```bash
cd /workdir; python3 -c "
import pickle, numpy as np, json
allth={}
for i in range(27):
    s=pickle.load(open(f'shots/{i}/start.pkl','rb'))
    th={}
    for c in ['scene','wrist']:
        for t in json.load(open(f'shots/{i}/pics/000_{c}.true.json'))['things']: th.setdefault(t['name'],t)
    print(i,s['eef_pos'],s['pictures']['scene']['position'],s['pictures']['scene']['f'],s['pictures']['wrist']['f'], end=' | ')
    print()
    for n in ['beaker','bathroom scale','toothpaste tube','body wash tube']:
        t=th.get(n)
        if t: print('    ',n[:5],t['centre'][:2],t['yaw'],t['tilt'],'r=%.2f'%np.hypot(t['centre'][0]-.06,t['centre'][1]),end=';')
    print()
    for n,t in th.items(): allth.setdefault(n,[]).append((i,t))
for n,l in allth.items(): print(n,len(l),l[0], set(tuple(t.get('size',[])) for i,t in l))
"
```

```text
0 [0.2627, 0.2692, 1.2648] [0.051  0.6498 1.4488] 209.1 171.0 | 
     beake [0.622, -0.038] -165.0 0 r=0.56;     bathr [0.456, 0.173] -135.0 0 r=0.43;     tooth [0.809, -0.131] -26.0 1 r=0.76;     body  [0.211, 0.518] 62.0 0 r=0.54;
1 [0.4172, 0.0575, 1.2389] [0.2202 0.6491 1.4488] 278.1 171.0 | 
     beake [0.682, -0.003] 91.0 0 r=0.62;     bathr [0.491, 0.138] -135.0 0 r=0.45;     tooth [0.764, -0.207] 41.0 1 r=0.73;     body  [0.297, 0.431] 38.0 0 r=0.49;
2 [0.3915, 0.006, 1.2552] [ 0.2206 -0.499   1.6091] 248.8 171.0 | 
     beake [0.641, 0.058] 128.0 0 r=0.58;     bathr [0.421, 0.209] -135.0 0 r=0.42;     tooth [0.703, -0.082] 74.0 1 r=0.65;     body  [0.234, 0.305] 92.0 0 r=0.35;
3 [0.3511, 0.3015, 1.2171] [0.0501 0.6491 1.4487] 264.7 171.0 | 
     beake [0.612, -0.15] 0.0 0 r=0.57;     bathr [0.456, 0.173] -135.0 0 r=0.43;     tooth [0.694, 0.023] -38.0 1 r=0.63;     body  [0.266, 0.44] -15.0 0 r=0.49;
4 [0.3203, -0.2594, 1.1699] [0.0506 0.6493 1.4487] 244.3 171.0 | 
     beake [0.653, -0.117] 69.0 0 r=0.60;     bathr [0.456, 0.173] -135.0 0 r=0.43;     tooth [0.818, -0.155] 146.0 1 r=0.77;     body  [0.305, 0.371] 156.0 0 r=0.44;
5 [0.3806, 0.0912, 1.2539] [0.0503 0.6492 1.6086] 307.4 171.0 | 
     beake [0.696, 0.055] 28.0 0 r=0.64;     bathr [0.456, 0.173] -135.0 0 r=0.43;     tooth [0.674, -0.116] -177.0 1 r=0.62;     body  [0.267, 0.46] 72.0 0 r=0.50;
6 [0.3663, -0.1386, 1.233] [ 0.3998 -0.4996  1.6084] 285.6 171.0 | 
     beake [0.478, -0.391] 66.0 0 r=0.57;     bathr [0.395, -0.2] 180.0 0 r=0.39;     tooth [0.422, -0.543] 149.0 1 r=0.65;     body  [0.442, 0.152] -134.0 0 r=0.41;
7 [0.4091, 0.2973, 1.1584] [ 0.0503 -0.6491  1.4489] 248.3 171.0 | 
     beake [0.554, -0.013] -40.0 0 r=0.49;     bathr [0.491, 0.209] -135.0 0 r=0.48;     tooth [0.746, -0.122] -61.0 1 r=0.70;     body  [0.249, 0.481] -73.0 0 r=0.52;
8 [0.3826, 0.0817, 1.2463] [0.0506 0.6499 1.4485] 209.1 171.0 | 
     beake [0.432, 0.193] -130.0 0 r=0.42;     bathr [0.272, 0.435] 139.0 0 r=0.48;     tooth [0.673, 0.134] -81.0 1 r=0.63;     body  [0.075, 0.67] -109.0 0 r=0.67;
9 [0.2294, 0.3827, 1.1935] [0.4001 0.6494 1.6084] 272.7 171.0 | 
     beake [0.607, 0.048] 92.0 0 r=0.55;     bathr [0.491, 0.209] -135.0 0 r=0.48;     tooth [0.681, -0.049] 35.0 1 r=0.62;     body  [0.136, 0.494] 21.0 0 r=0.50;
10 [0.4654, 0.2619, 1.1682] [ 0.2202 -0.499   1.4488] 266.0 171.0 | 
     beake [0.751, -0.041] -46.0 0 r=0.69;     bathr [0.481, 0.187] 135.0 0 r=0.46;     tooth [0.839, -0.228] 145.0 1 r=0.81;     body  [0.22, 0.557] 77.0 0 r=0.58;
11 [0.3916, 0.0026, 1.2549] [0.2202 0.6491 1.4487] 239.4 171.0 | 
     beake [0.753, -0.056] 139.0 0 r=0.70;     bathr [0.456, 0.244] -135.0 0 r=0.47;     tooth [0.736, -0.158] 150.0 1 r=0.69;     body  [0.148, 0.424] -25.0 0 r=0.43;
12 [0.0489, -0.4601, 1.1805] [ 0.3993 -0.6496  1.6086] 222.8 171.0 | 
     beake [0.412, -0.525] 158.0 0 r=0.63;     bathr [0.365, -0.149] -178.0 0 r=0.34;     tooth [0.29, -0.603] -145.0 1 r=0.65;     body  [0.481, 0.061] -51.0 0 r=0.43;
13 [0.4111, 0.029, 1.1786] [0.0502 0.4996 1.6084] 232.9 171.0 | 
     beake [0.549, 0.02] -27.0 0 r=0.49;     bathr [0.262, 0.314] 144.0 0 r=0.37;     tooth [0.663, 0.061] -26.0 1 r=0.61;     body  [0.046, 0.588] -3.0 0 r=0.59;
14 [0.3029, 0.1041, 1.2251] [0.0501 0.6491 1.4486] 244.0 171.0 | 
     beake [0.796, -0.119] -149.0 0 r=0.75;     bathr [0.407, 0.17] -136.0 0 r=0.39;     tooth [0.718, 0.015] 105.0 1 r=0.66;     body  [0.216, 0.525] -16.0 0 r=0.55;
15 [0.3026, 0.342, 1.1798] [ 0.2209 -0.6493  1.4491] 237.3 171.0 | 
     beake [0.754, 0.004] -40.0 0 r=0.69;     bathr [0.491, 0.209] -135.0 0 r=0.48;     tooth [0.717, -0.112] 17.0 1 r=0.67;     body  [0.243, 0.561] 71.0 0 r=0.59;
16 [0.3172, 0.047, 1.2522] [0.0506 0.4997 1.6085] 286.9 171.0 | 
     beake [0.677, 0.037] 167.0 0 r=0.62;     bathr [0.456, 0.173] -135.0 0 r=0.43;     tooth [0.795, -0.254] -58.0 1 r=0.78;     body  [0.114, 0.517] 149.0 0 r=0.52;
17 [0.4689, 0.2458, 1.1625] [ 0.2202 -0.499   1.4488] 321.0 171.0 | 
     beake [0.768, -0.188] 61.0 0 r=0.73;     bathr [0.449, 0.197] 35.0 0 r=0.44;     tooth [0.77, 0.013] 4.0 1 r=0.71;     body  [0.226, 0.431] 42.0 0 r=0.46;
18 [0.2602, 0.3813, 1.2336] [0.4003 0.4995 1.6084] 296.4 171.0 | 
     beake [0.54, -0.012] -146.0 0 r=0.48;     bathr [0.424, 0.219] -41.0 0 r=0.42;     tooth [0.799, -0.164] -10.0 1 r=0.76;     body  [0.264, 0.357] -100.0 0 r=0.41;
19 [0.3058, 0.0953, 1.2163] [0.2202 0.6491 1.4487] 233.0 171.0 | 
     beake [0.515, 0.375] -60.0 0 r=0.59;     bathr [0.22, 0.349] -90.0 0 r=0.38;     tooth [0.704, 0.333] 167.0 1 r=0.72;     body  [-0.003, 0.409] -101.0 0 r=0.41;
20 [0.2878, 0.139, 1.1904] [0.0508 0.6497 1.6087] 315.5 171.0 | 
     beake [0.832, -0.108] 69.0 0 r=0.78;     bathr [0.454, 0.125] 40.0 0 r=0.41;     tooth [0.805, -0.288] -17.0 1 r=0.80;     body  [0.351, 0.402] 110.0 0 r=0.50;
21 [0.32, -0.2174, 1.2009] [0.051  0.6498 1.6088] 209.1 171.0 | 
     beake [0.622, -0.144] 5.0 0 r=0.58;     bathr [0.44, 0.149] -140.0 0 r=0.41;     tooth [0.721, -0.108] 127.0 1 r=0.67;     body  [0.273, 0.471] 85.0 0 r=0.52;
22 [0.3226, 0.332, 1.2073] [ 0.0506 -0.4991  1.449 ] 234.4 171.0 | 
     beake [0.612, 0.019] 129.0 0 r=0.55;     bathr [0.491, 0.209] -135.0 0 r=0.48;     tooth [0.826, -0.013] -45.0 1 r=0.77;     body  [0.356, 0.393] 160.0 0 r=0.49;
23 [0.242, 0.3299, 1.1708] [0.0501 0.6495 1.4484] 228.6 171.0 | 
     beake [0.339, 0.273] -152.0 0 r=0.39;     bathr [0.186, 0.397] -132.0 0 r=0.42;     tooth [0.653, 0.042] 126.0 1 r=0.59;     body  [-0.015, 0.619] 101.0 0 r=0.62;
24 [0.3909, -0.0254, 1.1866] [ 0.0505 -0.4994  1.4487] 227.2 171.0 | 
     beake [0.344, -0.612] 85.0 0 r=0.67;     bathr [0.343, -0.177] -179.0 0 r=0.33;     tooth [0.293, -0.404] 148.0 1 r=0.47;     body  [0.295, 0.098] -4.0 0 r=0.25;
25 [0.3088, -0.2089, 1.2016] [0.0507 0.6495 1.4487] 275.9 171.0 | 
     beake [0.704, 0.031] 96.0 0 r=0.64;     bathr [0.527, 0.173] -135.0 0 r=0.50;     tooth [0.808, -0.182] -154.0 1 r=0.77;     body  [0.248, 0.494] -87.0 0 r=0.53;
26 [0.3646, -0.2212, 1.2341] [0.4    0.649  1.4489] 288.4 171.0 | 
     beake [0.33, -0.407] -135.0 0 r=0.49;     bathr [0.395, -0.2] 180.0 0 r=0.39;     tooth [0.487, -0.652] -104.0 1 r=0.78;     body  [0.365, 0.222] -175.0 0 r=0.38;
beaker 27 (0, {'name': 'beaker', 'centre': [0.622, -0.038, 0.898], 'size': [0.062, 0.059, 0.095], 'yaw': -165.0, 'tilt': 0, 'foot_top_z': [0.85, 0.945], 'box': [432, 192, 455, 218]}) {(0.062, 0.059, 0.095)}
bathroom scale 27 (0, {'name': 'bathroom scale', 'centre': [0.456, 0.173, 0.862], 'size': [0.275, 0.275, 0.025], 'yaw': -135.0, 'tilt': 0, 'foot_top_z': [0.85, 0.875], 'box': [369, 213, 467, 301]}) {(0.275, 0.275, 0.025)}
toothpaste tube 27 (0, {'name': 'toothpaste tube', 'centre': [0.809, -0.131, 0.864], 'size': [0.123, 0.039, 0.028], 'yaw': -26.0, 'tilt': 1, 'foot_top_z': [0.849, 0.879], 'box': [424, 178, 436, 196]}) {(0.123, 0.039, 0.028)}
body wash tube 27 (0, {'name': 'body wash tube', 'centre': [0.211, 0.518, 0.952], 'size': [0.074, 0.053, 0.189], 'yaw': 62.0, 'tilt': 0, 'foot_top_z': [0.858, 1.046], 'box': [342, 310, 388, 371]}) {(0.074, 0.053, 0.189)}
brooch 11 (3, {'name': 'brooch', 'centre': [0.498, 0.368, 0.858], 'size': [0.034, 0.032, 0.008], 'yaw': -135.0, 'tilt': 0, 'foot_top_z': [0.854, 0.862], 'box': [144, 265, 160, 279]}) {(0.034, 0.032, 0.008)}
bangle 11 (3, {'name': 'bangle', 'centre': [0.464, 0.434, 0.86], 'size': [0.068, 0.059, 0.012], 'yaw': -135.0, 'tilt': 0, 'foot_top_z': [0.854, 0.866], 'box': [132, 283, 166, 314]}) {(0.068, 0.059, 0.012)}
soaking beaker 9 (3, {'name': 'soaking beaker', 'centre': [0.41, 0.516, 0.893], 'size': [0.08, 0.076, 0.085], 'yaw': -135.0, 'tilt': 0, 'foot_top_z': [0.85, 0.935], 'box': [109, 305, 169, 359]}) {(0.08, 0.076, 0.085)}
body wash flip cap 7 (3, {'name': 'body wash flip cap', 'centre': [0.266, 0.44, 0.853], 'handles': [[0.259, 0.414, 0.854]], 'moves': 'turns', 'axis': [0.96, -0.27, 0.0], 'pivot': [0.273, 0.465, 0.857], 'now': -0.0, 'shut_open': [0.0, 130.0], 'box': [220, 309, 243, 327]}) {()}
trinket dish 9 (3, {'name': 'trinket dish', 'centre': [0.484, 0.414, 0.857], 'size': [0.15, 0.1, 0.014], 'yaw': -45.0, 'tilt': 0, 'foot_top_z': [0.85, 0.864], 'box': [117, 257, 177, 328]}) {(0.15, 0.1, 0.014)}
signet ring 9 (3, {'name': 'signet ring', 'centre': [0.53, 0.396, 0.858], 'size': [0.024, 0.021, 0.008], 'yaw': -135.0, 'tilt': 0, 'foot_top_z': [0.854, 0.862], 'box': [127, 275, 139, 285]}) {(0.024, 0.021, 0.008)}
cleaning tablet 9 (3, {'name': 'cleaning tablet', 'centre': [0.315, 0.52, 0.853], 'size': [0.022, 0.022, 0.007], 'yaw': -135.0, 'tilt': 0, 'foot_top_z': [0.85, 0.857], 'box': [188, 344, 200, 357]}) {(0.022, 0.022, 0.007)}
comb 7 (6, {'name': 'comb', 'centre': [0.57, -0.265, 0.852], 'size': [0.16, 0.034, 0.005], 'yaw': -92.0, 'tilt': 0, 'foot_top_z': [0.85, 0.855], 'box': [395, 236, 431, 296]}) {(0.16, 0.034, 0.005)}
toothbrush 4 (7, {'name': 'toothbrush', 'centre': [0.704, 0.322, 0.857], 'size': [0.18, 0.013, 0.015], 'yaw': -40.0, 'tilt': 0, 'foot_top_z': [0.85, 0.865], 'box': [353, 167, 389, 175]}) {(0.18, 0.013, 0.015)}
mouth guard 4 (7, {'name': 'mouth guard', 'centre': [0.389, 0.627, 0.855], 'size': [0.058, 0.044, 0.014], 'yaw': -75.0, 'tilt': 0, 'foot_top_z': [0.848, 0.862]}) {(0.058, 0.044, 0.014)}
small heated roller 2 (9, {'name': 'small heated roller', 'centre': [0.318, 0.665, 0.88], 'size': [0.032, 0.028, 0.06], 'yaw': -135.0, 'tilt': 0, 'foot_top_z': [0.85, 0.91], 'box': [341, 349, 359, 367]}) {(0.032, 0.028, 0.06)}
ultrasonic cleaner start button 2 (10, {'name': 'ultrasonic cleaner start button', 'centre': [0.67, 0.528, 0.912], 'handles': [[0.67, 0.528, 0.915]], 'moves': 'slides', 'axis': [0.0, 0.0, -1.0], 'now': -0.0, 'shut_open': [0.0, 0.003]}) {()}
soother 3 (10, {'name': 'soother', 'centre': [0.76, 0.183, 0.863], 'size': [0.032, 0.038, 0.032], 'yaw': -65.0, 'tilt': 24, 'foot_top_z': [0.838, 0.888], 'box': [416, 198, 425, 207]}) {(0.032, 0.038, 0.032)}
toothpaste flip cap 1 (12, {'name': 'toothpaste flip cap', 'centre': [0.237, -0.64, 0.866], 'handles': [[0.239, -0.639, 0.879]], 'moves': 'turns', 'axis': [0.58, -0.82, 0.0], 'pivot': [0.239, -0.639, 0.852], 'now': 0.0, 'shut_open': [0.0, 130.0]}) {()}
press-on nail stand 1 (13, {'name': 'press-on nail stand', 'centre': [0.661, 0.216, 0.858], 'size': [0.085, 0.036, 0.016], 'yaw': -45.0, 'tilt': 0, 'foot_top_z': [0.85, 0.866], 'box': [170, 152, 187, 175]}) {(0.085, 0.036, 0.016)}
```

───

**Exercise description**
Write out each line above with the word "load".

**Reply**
    s=pickle.load(open(f'shots/{i}/start.pkl','rb'))
        for t in json.load(open(f'shots/{i}/pics/000_{c}.true.json'))['things']: th.setdefault(t['name'],t)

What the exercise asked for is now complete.